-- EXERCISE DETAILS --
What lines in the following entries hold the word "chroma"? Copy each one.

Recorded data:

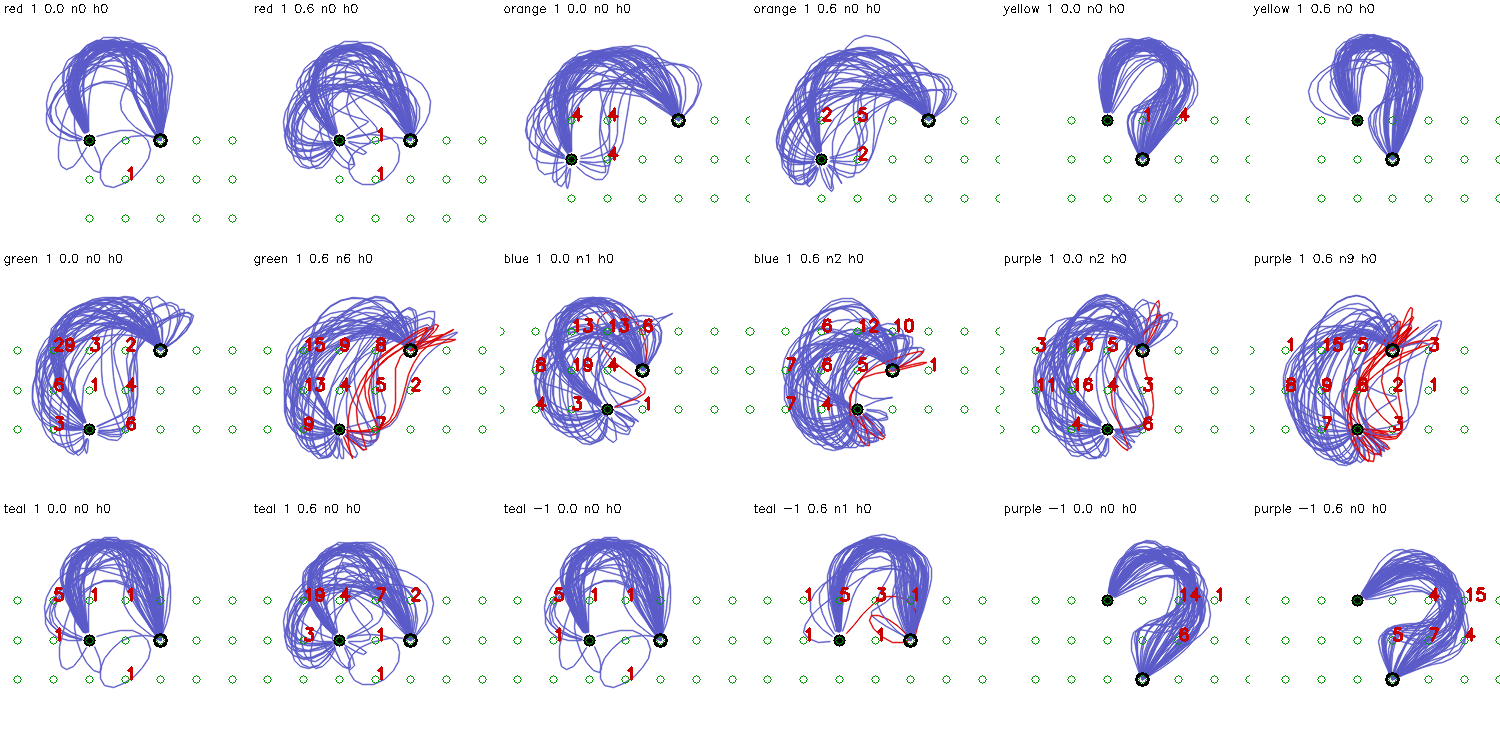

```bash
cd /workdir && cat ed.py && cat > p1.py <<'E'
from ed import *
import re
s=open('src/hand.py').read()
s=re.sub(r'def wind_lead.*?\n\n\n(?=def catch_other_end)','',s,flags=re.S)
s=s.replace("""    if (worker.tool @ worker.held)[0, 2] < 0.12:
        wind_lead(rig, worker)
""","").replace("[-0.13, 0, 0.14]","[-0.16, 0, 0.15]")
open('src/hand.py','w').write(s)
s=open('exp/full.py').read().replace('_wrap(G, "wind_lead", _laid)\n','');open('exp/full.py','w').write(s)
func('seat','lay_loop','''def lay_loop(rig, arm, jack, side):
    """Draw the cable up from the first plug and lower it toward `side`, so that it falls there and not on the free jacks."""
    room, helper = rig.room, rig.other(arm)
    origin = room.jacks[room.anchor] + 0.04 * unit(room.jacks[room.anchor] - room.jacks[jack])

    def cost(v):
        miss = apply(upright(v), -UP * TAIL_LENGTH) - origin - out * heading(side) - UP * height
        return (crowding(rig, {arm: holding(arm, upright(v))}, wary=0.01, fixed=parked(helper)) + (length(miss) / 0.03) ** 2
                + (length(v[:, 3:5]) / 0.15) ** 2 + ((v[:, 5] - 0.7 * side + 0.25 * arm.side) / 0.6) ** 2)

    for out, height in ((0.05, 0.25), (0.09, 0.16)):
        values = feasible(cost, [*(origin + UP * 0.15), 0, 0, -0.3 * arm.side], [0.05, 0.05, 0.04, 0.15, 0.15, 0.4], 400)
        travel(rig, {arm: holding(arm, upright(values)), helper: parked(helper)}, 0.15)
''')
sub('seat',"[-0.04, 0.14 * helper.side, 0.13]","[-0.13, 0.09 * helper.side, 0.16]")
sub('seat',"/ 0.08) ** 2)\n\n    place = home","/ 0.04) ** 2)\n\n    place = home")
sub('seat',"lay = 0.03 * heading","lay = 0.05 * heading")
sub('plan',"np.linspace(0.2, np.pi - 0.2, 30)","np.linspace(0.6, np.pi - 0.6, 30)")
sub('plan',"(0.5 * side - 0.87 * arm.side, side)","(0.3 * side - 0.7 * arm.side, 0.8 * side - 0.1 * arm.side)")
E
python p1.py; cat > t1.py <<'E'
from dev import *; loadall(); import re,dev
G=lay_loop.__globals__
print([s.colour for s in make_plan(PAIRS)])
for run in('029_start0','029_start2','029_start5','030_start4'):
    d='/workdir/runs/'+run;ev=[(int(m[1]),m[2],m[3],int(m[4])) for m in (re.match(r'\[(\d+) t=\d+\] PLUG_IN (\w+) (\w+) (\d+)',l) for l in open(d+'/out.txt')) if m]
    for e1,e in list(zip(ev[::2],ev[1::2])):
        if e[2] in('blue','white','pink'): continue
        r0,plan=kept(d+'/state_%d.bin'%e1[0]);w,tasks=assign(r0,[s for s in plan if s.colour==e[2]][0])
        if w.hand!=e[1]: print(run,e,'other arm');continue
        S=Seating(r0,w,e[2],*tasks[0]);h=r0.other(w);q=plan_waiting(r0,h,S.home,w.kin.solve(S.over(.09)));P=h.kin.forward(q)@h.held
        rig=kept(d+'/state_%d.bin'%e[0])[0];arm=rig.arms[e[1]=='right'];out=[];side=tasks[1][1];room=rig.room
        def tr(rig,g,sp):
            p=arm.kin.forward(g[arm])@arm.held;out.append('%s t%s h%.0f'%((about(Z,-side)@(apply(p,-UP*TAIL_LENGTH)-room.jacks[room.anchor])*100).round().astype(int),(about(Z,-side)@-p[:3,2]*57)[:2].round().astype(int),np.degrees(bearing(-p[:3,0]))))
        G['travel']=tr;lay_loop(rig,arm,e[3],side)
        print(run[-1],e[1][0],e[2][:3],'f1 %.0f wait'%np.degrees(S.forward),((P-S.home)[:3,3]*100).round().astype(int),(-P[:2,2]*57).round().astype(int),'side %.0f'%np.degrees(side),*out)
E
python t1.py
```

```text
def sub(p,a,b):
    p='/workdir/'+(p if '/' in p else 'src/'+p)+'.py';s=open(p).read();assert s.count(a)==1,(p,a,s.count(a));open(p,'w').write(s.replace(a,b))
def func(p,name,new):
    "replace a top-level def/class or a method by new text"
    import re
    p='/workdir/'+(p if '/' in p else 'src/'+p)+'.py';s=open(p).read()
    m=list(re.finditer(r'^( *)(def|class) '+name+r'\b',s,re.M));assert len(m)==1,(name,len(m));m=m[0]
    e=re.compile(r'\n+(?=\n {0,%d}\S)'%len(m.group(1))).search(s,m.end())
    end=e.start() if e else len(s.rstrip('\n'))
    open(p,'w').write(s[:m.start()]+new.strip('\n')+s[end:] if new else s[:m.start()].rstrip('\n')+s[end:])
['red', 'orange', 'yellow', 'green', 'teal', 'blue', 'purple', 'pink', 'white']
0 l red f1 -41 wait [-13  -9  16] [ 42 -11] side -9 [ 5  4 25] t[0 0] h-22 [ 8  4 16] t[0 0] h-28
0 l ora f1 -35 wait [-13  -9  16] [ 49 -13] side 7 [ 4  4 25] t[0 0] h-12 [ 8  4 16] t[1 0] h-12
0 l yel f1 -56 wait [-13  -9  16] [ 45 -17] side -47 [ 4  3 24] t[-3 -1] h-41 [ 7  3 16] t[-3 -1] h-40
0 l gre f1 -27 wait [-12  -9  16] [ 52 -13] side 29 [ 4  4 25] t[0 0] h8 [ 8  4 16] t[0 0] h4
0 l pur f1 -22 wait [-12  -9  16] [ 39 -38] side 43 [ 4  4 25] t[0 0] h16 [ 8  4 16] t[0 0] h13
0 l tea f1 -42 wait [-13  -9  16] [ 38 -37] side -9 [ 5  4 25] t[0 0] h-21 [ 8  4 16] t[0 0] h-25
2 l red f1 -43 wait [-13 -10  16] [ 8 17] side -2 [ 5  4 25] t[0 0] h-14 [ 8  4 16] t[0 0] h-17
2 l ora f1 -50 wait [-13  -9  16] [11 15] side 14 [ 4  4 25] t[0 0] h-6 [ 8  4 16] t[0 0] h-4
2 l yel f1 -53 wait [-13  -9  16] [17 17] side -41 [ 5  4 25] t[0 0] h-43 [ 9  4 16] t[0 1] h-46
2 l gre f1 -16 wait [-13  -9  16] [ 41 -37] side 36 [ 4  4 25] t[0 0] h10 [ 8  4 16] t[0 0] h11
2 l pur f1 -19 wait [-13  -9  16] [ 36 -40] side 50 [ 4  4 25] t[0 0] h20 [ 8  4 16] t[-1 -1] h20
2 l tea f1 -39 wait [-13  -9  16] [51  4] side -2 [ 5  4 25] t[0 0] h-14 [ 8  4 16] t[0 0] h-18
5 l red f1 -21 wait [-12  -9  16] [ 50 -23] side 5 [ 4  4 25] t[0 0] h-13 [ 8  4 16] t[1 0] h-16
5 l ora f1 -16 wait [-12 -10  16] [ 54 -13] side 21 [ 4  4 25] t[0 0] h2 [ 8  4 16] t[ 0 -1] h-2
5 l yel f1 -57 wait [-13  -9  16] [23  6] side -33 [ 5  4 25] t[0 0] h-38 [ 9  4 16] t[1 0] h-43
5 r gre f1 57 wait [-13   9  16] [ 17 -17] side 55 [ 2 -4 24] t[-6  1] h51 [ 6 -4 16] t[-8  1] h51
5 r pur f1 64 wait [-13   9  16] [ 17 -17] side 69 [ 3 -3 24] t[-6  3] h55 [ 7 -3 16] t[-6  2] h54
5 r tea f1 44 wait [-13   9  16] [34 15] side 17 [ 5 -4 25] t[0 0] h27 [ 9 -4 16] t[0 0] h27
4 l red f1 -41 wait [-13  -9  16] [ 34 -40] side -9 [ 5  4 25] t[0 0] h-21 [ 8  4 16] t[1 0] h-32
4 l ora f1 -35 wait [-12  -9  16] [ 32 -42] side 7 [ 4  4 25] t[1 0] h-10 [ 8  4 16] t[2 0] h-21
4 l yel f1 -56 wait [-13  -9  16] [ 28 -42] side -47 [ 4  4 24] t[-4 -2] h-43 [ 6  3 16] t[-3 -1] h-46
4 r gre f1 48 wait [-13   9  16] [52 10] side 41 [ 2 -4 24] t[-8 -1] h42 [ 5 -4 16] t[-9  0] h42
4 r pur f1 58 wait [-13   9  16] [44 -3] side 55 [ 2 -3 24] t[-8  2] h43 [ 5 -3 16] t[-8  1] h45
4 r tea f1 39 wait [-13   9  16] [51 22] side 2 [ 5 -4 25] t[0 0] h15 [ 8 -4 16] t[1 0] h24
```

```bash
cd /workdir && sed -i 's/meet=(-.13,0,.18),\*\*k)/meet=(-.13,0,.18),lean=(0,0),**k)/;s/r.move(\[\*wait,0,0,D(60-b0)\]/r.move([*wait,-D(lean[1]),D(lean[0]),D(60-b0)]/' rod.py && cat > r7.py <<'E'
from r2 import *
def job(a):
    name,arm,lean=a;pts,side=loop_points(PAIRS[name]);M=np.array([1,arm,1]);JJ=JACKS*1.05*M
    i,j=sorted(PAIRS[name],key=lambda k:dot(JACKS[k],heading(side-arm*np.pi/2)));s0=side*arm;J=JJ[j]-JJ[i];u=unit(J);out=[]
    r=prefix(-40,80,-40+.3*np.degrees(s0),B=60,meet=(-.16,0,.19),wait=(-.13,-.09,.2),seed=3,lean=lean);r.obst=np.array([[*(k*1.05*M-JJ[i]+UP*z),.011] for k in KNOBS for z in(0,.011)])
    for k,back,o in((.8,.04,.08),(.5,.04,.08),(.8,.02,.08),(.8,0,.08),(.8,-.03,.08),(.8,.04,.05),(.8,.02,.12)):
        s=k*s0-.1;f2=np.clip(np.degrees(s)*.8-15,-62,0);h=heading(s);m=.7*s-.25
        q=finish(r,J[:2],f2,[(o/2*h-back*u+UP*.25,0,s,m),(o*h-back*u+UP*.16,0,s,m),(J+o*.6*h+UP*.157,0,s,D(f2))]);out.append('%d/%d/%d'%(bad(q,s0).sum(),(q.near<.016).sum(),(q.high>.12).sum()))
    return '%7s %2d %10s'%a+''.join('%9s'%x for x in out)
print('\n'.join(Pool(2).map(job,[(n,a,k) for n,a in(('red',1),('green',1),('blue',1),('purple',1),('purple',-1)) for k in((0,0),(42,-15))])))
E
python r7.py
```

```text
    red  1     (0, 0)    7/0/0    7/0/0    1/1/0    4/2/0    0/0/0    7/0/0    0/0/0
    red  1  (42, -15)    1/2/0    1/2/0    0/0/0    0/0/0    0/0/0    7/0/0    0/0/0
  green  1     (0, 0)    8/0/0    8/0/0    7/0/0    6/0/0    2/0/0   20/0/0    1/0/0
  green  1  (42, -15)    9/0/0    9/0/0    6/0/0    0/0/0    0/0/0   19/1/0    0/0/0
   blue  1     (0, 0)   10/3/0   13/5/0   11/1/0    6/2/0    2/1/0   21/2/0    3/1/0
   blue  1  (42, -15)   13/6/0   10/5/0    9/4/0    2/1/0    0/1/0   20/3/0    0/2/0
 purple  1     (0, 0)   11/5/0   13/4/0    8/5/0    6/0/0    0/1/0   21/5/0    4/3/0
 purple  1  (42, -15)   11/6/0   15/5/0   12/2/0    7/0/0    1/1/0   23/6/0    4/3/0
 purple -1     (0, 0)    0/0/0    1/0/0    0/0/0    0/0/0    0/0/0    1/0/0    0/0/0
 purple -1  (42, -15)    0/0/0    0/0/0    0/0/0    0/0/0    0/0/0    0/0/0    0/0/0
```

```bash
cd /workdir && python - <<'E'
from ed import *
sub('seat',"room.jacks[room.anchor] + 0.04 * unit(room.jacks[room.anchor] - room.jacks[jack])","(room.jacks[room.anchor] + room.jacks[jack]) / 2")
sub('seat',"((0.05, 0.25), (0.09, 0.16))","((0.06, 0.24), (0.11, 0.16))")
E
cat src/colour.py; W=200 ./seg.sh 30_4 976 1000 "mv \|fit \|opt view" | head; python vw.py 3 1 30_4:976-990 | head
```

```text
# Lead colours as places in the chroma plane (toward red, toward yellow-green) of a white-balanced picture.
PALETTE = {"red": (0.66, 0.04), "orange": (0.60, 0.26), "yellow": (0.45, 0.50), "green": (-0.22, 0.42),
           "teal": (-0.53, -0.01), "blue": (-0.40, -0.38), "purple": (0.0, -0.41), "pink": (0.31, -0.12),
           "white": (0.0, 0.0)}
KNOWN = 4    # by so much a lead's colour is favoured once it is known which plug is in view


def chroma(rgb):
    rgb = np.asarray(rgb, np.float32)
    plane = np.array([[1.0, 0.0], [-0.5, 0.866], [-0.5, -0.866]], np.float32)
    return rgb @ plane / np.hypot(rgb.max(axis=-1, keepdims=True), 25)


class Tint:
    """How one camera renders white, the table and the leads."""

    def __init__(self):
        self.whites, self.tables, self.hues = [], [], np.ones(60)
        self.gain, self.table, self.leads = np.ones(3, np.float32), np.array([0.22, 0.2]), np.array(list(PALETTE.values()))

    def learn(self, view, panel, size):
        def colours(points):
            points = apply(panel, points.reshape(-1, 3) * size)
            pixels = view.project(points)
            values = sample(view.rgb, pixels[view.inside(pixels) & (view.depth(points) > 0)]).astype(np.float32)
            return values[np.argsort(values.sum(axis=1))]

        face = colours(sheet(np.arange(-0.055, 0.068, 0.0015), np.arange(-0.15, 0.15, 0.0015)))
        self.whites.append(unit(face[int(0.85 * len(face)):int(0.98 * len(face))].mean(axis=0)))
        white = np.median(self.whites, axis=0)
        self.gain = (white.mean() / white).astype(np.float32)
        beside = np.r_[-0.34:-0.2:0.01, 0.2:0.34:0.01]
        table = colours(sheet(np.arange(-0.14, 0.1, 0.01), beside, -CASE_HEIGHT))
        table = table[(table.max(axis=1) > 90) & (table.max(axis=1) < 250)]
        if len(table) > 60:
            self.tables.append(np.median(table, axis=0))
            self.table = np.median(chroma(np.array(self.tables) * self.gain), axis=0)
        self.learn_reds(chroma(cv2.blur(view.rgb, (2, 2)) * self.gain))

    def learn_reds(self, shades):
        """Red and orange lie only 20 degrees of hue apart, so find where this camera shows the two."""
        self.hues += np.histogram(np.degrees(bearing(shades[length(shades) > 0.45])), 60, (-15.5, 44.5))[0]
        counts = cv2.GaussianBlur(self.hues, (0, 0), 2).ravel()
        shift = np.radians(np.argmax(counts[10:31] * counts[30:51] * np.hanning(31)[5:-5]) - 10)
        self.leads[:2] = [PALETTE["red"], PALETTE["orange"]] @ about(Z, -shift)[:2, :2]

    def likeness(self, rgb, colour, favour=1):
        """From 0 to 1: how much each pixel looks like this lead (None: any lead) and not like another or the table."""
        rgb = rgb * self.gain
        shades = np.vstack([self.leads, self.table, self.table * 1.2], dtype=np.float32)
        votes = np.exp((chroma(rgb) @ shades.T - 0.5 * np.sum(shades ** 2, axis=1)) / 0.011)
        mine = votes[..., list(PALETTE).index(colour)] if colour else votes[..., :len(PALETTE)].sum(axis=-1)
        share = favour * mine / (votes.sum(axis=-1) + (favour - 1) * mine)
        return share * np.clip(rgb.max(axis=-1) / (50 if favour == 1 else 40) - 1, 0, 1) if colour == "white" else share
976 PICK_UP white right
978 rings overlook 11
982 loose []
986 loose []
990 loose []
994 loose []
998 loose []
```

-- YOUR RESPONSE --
# Lead colours as places in the chroma plane (toward red, toward yellow-green) of a white-balanced picture.
def chroma(rgb):
            self.table = np.median(chroma(np.array(self.tables) * self.gain), axis=0)
        self.learn_reds(chroma(cv2.blur(view.rgb, (2, 2)) * self.gain))
        votes = np.exp((chroma(rgb) @ shades.T - 0.5 * np.sum(shades ** 2, axis=1)) / 0.011)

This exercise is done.